By Mindy Clancy, RN-BSN
Patients waiting in preoperative care areas before surgery typically have large variations of anxiety levels. The surgical team strives to relieve patients of these symptoms and create an environment to increase a patient’s well-being and satisfaction. Oftentimes, pre-medication preoperatively can be provided to combat this anxiety. This practice offers a myriad of successes towards positive patient outcomes; however, there are also many contraindicating concerns.
About 80% of patients experience preoperative anxiety.2 Depending on the patient’s medical and mental condition, it can be imperative to provide these measures to provide safe and effective care. Particularly for patients with severe autism or varying mental health disorders.
Premedication before anesthesia has existed since the 1850s and has evolved in many ways.2 Historically, it was standard practice to premedicate every patient; however, throughout the evolution of anesthesia, the approach has changed.
The initial goals were to be able to provide the patients with a sense of lessened anxiety, comfort, aid in shortening induction times, prevention of movement intraoperatively, and for the reduction of secretions.2 As medications have advanced through time, the use of various medications has improved to provide shorter induction times, and an overall better physiological response to the anesthetics. Since induction times have been reduced significantly, we are now able to provide anxiolytics, such as Midazolam and Ketamine, specifically for the use of combatting anxiety levels.

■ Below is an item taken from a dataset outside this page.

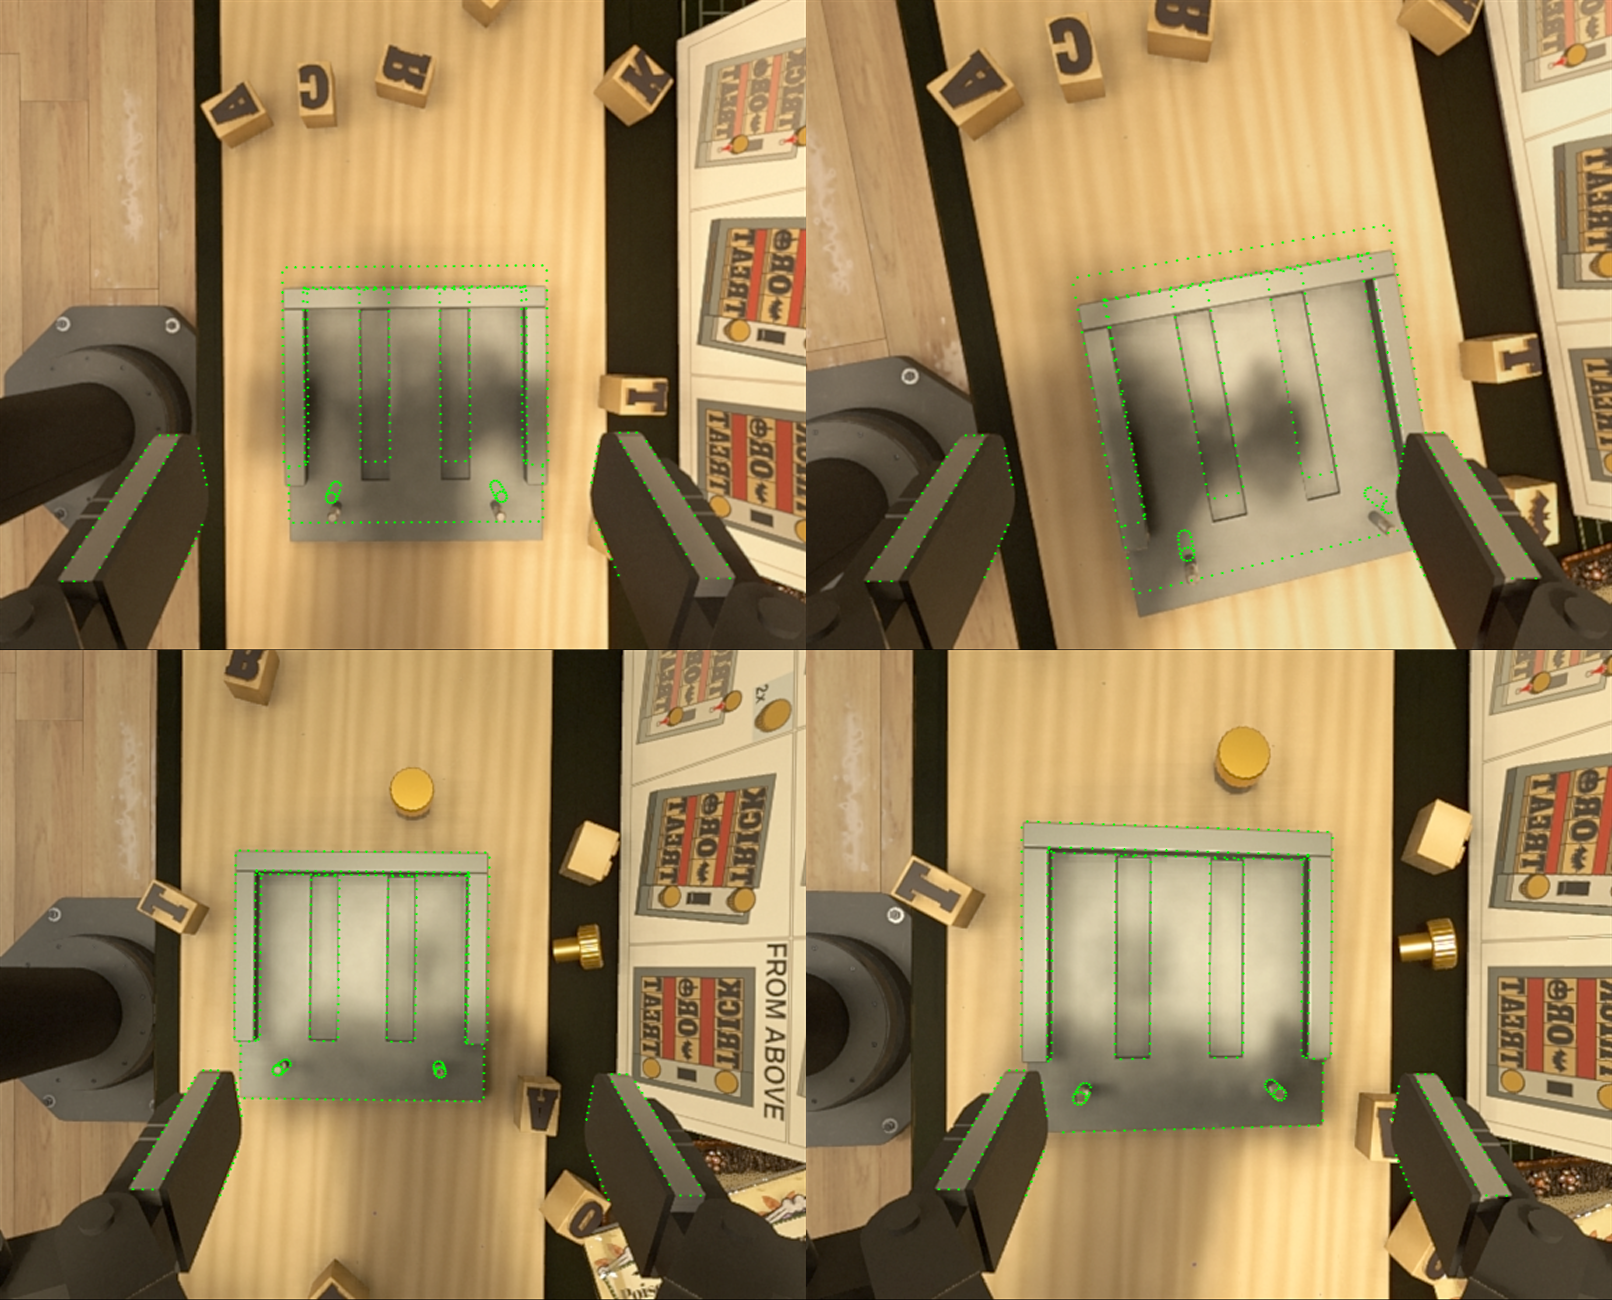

It is understandable that providing relief of the overwhelming anxiety that can occur before surgery would be a large priority as a health care provider; however, it is also important to note that there are some contraindications including issues postoperatively such as cognitive dysfunction, drowsiness, amnesia, delirium and irritability.1 Other issues include physiological complications upon emergence from anesthesia, such as issues with breathing, swallowing and pharyngeal dysfunction.1
In order to avoid issues postoperatively, and anxiety preoperatively, providing patients with education of what to expect from their surgery is paramount to their success. Studies have found significant success in reducing patient anxiety after receiving education regarding the anesthesia process via a direct in-person communication from the anesthesiologist, compared to not speaking with them at all, or reading about the information through a brochure.2 Therefore, ensuring that the patient has had an ample amount of time with the surgeon, anesthesiologist and circulating nurse prior to going back to the operating room would aid in the success of reducing anxiety, or risking any ethical compromise. Information that should be communicated would entail the surgical plan, details regarding the entire process and what to expect, and postoperative pain and expectations.
It is a patient’s right to fully understand and agree with their plan of care. This is where we are presented with ethical issues regarding pre-medicating patients. In the most ideal situation, the patient and surgeon have communicated a plan for the surgical procedure, as well as the risks and the benefits. It is the goal of the surgical team to provide care exactly as anticipated; however, there are a plethora of situations that can cause a delay or change in the plan of care come the day of surgery. Delays in the OR can be related to changes in timing of surgical cases, equipment issues or changes because of imaging or laboratory results.
It is imperative that the provider administering these mind-altering medications not give these to patients until the plan of care is established, the patient has confirmed understanding, all documents have been signed, and there is no possibility for change in the plan of care that would require further conversations and understanding. If these medications are administered too early, and a change in the plan has occurred, then it is not ethical or appropriate to consider their consent as legally withstanding. This is why it is paramount to have communication boundaries in place with the surgical team.
In order to provide the highest level of care possible for patients, a standard of care should be established. This can only be ensured by a surgical team that has high levels of communication in which the circulator, surgeon and anesthesiologist are all in understanding of the plan, and the progression in the steps that have been completed in the preoperative areas thus far. The circulating nurse will be the last line of communication with the patient prior to bringing the patient back to the operating room. It is at this time, that the nurse will conduct a handoff with a fellow nurse to ensure that all necessary documents have been signed, pertinent medical history has been obtained, and check for the patient’s understanding and consent.
A proposed plan for the surgical team to follow would be close coordination with the nurse and anesthesiologist that once the final handoff has occurred, the anesthesiologist can safely administer the medication. It is at this point the team can be confident there will be no voluntary changes to the plan of care and can focus on creating a level of ease for the patients as they embark on the journey back to the operating room.
As discussed, the main priority of care is to provide patients with the utmost compassion and ensure as much comfortability as possible; however, safety will always take precedence. Although we are trying to provide relief, the improper use of anxiolytics preoperatively places patients at risk and can greatly decrease patient satisfaction, and success overall. It can be extremely difficult to calculate the efficacy because of the unpredictable environment in the operating room with ever-changing and evolving daily operations. Each patient should be reviewed on a case-by-case basis prior to considering pre-medicating for anxiety to ensure that safety, efficacy and patient satisfaction can be maintained.